IQ-AI's subsidiary Imaging Biometrics LLC has submitted an application to the U.S. Food and Drug Administration (FDA) for Breakthrough Therapy Designation for its oral gallium maltolate (GaM) therapy, the London-based medical services company announced on May 2, 2025.
The application follows promising preliminary results from a Phase 1 trial evaluating GaM as a potential treatment for adult patients with recurrent or refractory glioblastoma (GBM) IDH-wildtype. Early findings suggest an overall survival of 34.1 months from initial diagnosis, substantially exceeding the median survival of 14-15 months typically reported for patients receiving standard care treatment, which includes surgical resection, radiation, and chemotherapy.
"Our decision to apply for Breakthrough Therapy Designation reflects our optimism in the potential of oral GaM as a treatment for recurrent or refractory glioblastoma IDH-wildtype," said Trevor Brown, CEO of IQ-AI.
Understanding Glioblastoma and Current Treatment Challenges
Glioblastoma is an aggressive form of brain cancer with limited treatment options and poor prognosis. Standard of care typically includes maximal safe surgical resection followed by radiation therapy and chemotherapy with temozolomide.
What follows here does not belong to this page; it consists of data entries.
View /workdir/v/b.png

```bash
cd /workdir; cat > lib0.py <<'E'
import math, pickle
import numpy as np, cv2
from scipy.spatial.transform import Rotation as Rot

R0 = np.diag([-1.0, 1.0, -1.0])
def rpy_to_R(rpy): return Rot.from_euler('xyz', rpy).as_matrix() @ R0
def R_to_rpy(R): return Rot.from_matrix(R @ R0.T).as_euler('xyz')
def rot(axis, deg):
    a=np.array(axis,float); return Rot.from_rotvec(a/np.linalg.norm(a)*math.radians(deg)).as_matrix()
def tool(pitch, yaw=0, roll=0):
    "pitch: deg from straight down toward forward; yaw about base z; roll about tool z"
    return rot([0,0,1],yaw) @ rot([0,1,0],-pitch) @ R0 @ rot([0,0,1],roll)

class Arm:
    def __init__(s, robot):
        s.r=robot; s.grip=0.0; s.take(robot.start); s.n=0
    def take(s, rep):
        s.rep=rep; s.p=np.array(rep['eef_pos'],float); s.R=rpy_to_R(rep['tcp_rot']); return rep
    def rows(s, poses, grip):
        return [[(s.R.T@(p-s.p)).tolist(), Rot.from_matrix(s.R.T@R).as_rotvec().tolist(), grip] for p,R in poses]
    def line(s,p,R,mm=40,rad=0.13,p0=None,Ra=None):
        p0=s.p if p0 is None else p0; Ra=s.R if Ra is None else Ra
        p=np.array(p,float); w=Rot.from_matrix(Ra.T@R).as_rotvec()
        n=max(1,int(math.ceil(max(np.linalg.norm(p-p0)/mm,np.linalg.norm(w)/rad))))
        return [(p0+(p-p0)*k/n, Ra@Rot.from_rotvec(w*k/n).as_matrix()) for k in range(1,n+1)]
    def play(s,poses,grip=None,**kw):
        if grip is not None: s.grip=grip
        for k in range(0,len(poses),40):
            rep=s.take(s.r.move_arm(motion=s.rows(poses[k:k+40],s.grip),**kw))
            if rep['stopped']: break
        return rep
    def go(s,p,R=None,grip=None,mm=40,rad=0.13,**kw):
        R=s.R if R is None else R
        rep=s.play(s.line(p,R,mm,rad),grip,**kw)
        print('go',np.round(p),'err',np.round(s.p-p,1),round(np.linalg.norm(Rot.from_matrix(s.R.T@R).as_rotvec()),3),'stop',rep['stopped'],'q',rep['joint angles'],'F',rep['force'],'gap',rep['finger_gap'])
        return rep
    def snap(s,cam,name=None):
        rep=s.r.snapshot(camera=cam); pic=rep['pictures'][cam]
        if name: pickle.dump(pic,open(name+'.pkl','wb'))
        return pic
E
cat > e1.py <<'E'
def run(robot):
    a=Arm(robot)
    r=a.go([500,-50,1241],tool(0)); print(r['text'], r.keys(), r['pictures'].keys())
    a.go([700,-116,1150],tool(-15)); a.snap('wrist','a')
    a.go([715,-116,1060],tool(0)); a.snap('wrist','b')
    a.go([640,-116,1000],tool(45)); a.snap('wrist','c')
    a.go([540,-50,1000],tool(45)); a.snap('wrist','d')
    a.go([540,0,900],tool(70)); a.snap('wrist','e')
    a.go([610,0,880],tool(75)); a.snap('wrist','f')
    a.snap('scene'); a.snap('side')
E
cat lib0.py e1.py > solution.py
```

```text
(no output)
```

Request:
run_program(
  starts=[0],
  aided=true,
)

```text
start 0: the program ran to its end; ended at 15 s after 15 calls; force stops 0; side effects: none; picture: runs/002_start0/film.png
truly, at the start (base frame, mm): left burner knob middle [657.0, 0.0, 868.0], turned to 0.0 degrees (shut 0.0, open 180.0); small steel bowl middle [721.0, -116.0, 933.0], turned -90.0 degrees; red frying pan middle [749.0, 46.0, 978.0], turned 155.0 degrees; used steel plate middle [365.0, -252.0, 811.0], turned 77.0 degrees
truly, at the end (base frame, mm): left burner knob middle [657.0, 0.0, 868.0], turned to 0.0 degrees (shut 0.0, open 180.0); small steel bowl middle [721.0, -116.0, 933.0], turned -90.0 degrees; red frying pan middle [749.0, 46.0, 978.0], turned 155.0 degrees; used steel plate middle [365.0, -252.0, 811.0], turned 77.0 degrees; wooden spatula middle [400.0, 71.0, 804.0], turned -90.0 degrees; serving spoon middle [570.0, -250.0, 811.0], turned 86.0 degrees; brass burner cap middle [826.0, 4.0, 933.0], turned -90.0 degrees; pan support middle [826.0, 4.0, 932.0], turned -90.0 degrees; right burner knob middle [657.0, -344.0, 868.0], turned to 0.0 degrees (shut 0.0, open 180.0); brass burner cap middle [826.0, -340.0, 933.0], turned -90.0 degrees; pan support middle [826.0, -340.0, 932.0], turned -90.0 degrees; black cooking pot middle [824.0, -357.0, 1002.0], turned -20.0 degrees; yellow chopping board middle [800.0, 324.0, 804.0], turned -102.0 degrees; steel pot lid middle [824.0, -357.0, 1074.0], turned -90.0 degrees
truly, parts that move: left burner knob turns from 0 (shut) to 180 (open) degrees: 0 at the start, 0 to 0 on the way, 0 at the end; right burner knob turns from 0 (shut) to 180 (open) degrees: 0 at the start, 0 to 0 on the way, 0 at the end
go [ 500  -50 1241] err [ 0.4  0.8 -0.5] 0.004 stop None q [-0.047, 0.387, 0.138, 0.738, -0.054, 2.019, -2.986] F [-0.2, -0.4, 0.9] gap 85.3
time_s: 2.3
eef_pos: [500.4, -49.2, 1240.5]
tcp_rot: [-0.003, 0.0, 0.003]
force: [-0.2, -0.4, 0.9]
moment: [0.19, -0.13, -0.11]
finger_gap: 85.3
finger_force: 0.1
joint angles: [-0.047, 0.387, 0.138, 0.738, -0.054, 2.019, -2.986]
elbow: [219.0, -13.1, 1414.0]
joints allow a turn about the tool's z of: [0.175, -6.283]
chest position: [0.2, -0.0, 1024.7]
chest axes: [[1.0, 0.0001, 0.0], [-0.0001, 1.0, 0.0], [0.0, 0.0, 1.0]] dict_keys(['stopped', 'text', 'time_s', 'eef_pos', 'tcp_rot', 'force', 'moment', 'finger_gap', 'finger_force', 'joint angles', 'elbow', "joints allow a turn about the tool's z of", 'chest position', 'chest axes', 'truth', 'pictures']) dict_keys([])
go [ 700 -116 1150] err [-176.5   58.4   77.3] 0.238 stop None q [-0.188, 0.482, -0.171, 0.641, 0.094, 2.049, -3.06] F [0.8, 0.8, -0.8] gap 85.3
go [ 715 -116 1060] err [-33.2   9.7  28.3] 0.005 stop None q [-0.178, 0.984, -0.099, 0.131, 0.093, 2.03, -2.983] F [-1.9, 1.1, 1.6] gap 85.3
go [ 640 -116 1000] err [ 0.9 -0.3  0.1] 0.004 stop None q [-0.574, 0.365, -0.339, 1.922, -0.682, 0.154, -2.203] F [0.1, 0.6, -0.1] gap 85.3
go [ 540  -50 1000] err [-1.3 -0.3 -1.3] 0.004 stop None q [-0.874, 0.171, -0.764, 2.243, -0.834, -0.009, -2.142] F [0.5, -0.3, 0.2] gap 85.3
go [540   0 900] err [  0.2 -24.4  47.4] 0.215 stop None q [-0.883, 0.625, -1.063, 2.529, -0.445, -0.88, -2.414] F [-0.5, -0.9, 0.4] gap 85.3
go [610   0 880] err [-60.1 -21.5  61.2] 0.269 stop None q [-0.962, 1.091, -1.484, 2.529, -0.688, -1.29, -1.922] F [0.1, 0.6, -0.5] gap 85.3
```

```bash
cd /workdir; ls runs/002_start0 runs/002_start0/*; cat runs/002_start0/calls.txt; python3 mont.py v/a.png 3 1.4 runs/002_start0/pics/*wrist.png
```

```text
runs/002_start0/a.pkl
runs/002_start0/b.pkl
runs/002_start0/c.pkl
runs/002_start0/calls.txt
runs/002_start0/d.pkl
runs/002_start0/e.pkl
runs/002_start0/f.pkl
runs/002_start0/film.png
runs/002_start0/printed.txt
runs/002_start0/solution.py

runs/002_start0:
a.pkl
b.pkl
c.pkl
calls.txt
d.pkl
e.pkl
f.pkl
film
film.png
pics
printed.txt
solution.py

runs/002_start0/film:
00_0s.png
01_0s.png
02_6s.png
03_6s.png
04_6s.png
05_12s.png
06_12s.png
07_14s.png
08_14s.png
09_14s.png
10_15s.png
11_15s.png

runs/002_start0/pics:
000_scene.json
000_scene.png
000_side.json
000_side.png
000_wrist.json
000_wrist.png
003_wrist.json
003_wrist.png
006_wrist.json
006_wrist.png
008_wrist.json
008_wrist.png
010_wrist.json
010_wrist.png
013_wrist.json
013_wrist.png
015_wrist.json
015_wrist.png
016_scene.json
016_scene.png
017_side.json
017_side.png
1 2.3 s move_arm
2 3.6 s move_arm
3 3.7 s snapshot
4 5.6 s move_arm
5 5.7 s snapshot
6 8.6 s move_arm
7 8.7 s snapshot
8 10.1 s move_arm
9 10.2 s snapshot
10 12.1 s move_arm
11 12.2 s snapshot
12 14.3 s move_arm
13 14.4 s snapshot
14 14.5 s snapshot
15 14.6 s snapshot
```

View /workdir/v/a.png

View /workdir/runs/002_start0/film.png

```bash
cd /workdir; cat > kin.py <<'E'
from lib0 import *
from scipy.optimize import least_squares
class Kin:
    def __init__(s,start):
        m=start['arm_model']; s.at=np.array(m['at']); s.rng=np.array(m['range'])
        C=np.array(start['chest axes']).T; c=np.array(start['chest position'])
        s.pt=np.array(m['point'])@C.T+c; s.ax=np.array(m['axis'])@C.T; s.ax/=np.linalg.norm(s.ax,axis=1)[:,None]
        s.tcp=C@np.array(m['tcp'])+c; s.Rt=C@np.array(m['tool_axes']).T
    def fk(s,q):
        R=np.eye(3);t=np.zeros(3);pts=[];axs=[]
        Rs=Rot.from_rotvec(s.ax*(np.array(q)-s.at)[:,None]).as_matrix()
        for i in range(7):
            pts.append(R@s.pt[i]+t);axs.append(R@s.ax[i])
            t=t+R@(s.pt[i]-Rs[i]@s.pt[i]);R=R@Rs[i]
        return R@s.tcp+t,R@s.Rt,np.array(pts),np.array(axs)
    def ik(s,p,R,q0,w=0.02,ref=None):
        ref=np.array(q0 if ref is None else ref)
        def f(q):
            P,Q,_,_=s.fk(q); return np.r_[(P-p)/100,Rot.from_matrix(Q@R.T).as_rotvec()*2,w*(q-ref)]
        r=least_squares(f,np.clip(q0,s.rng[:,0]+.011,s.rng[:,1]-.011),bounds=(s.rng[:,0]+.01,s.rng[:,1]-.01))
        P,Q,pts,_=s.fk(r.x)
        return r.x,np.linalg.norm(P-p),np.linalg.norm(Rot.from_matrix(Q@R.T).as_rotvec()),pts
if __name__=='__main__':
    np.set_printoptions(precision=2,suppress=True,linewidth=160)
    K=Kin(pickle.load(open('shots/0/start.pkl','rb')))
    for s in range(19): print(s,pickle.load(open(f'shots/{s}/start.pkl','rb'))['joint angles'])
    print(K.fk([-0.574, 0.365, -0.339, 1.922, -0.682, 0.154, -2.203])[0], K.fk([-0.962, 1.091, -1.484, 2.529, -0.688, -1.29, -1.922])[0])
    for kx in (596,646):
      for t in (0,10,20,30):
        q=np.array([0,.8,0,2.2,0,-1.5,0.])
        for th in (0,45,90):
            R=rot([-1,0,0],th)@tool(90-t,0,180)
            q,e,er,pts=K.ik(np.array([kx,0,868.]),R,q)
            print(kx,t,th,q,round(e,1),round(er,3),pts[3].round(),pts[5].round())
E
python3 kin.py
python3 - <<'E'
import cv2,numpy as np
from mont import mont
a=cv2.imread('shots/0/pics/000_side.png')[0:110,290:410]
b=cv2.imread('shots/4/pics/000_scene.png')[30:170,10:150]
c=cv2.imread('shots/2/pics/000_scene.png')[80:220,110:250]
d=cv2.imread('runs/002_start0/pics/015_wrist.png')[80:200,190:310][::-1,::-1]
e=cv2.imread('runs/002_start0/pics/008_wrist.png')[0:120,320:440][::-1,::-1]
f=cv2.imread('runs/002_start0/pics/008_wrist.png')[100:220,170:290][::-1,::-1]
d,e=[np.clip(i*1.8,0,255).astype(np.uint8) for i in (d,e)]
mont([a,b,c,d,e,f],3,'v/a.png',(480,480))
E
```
Despite this multimodal approach, recurrence is common, and effective treatments for recurrent disease remain an urgent unmet need.
The IDH-wildtype classification represents the most common and aggressive molecular subtype of glioblastoma, accounting for approximately 90% of cases. These tumors typically demonstrate resistance to conventional therapies, contributing to their poor prognosis.
Breakthrough Therapy Designation Implications
Breakthrough Therapy Designation is granted to therapies that demonstrate substantial improvement over existing treatments based on preliminary clinical evidence. While IQ-AI has already received Fast Track Designation for GaM, the Breakthrough Therapy Designation would provide more intensive FDA guidance and senior-level organizational support throughout the development process.
The FDA is required to respond to IQ-AI's application within 60 days. If granted, this designation could potentially accelerate the development and review timeline for GaM, bringing this promising treatment to patients more quickly.
Phase 1 Trial Details and Cautious Optimism
While the preliminary survival data from the Phase 1 trial appears promising, the company acknowledges that caution is appropriate when interpreting these results due to the limited size of the trial population. Phase 1 trials typically focus on safety and dosing rather than efficacy, with small patient cohorts.
Nevertheless, the substantial difference between the observed 34.1-month overall survival and the typical 14-15 month survival with standard treatment suggests potential clinical significance that warrants further investigation in larger trials.
Gallium Maltolate: Mechanism and Potential
Gallium maltolate is an orally administered compound that leverages gallium's ability to mimic iron in biological systems. Cancer cells, including glioblastoma cells, typically have increased iron requirements compared to normal cells to support their rapid proliferation.
By competing with iron for binding to proteins involved in cellular proliferation, gallium can potentially disrupt critical processes in cancer cells while having minimal effects on normal cells. Additionally, gallium compounds have demonstrated anti-inflammatory and immunomodulatory properties that may contribute to their therapeutic effects.
The oral administration route represents a significant advantage for brain tumor patients, potentially improving quality of life by reducing the need for invasive procedures or frequent hospital visits for intravenous treatments.
Next Steps in Development
While awaiting the FDA's decision on Breakthrough Therapy Designation, IQ-AI and Imaging Biometrics are likely continuing their clinical development program for GaM. Typically, this would include planning for larger Phase 2 trials to further evaluate efficacy and refine dosing strategies, followed by pivotal Phase 3 trials if earlier results remain promising.
The company has not yet disclosed specific plans for these next-phase trials, including potential patient enrollment targets, trial design, or timeline projections. However, the regulatory designations already secured and being pursued suggest a commitment to advancing this therapy through the clinical development and regulatory approval processes.